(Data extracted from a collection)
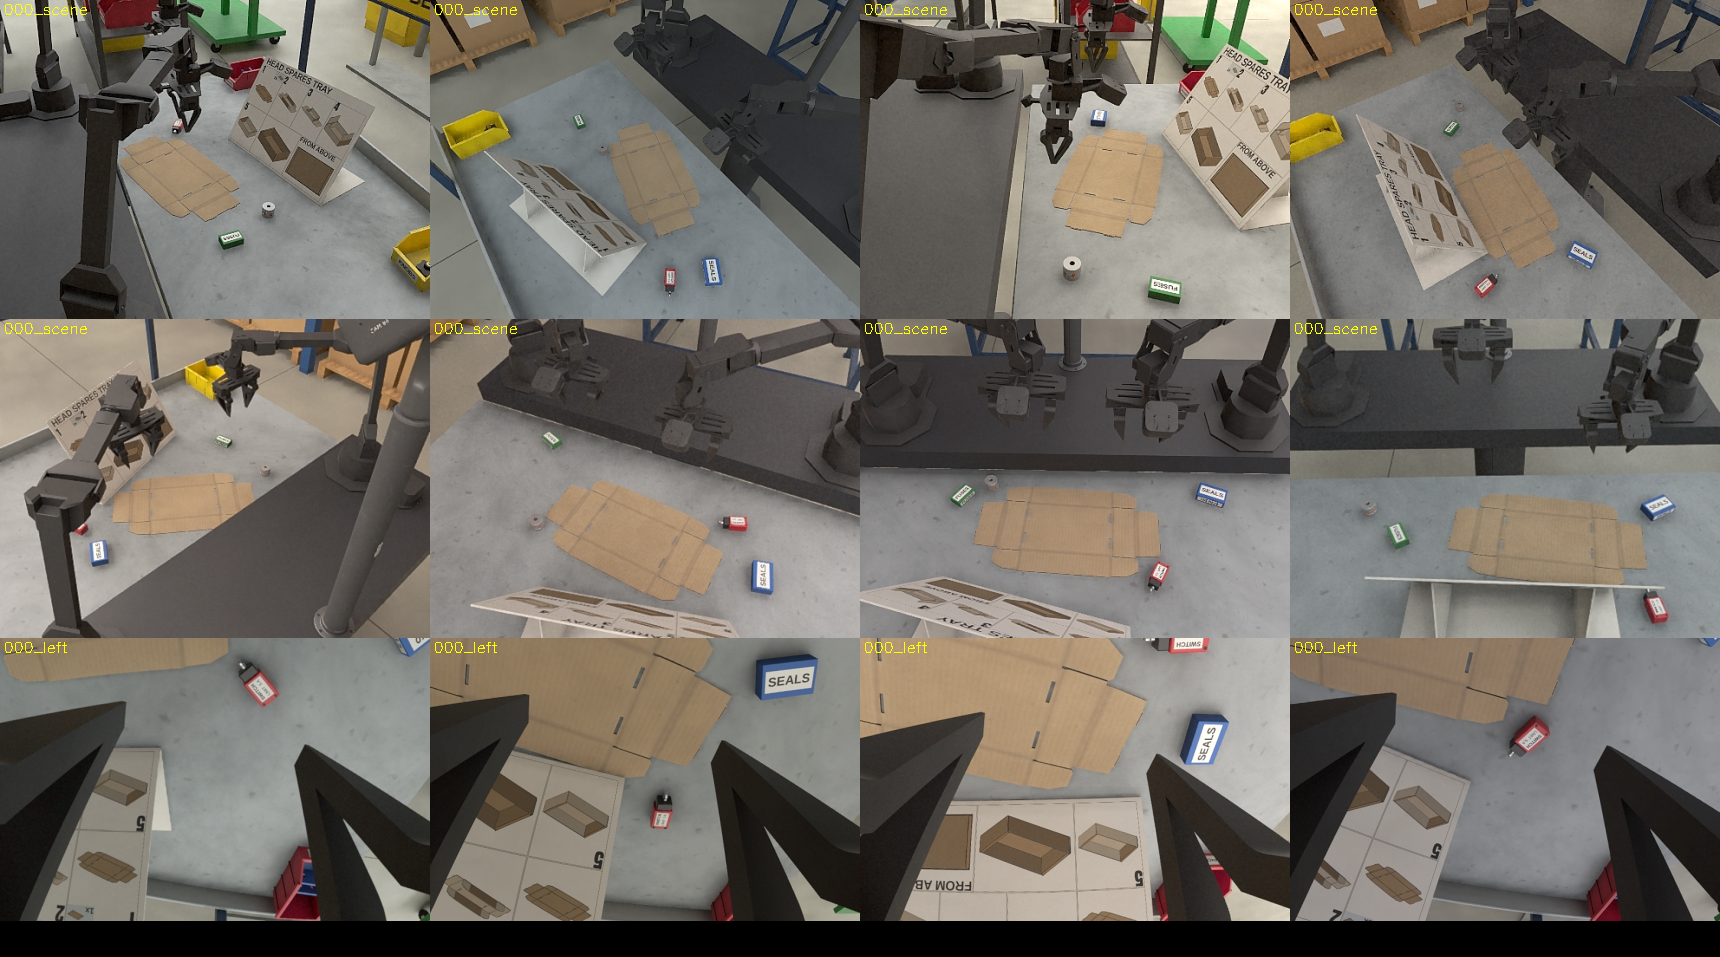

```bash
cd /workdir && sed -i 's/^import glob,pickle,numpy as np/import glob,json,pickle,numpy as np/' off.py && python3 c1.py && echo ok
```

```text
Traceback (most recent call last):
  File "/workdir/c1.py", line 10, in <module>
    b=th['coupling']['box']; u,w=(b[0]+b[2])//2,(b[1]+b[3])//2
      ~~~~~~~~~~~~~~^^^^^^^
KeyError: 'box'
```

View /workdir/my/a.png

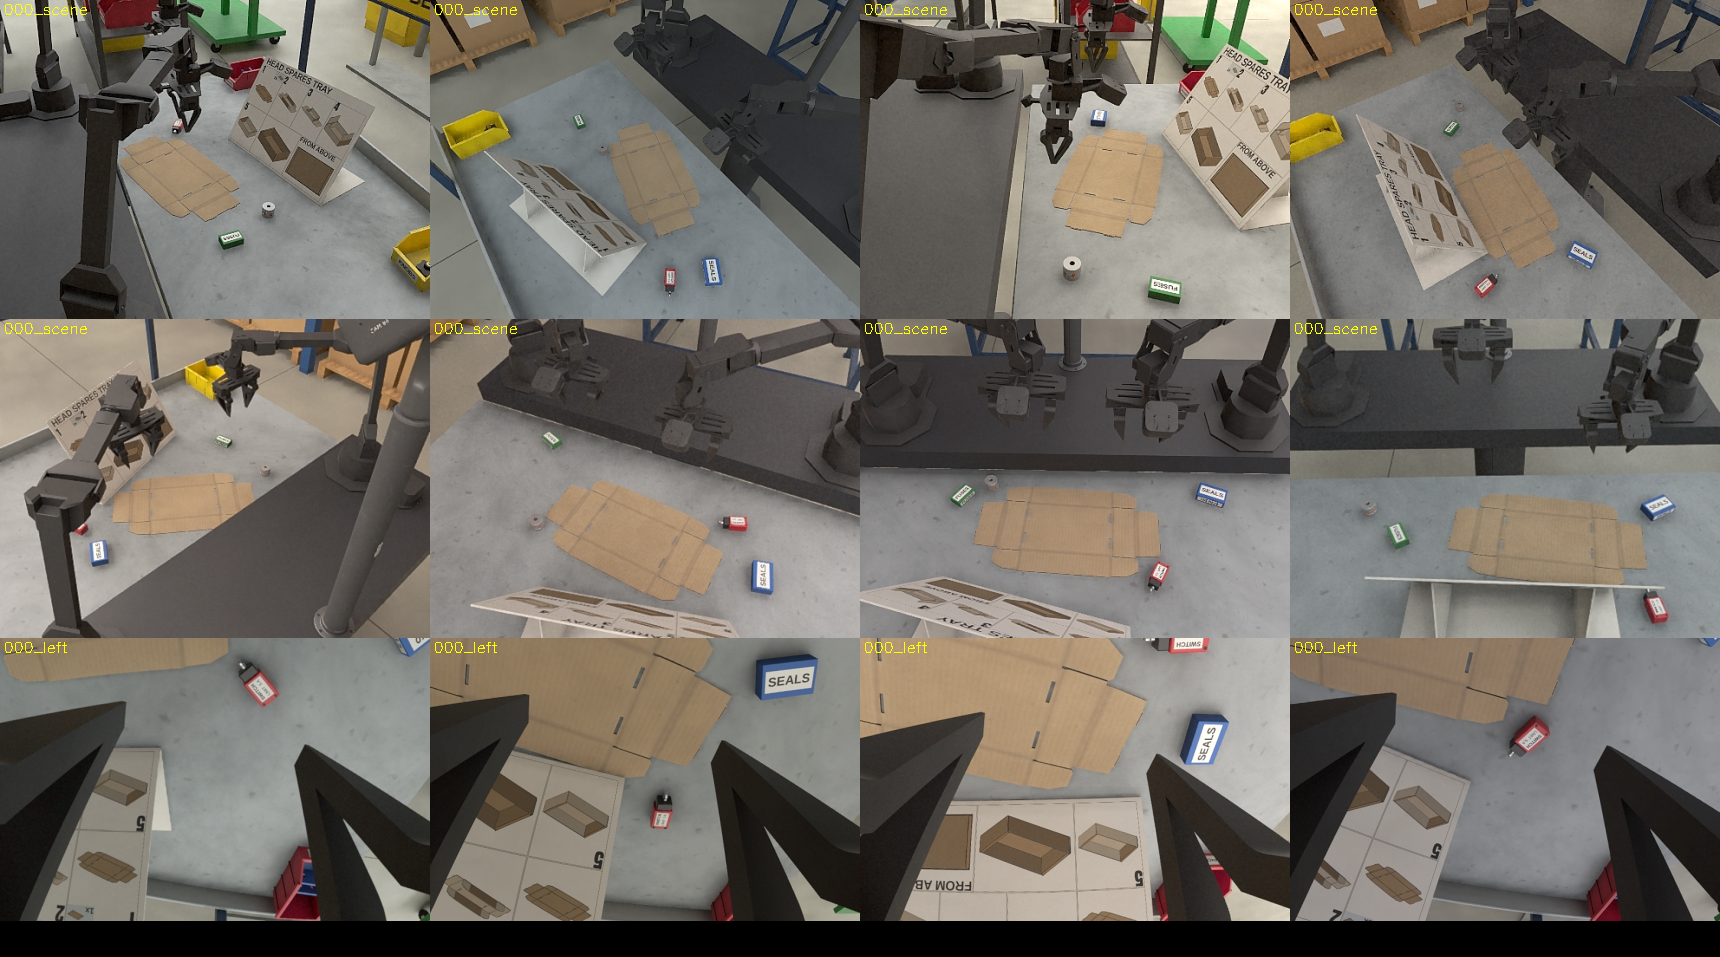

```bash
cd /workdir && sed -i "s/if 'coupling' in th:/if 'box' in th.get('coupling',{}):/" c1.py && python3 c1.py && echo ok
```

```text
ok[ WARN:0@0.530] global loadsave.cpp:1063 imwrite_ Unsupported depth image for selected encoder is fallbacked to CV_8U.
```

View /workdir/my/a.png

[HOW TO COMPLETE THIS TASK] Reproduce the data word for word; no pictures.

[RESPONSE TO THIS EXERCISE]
```bash
cd /workdir && sed -i 's/^import glob,pickle,numpy as np/import glob,json,pickle,numpy as np/' off.py && python3 c1.py && echo ok
```

```text
Traceback (most recent call last):
  File "/workdir/c1.py", line 10, in <module>
    b=th['coupling']['box']; u,w=(b[0]+b[2])//2,(b[1]+b[3])//2
      ~~~~~~~~~~~~~~^^^^^^^
KeyError: 'box'
```

View /workdir/my/a.png


```bash
cd /workdir && sed -i "s/if 'coupling' in th:/if 'box' in th.get('coupling',{}):/" c1.py && python3 c1.py && echo ok
```

```text
ok[ WARN:0@0.530] global loadsave.cpp:1063 imwrite_ Unsupported depth image for selected encoder is fallbacked to CV_8U.
```

View /workdir/my/a.png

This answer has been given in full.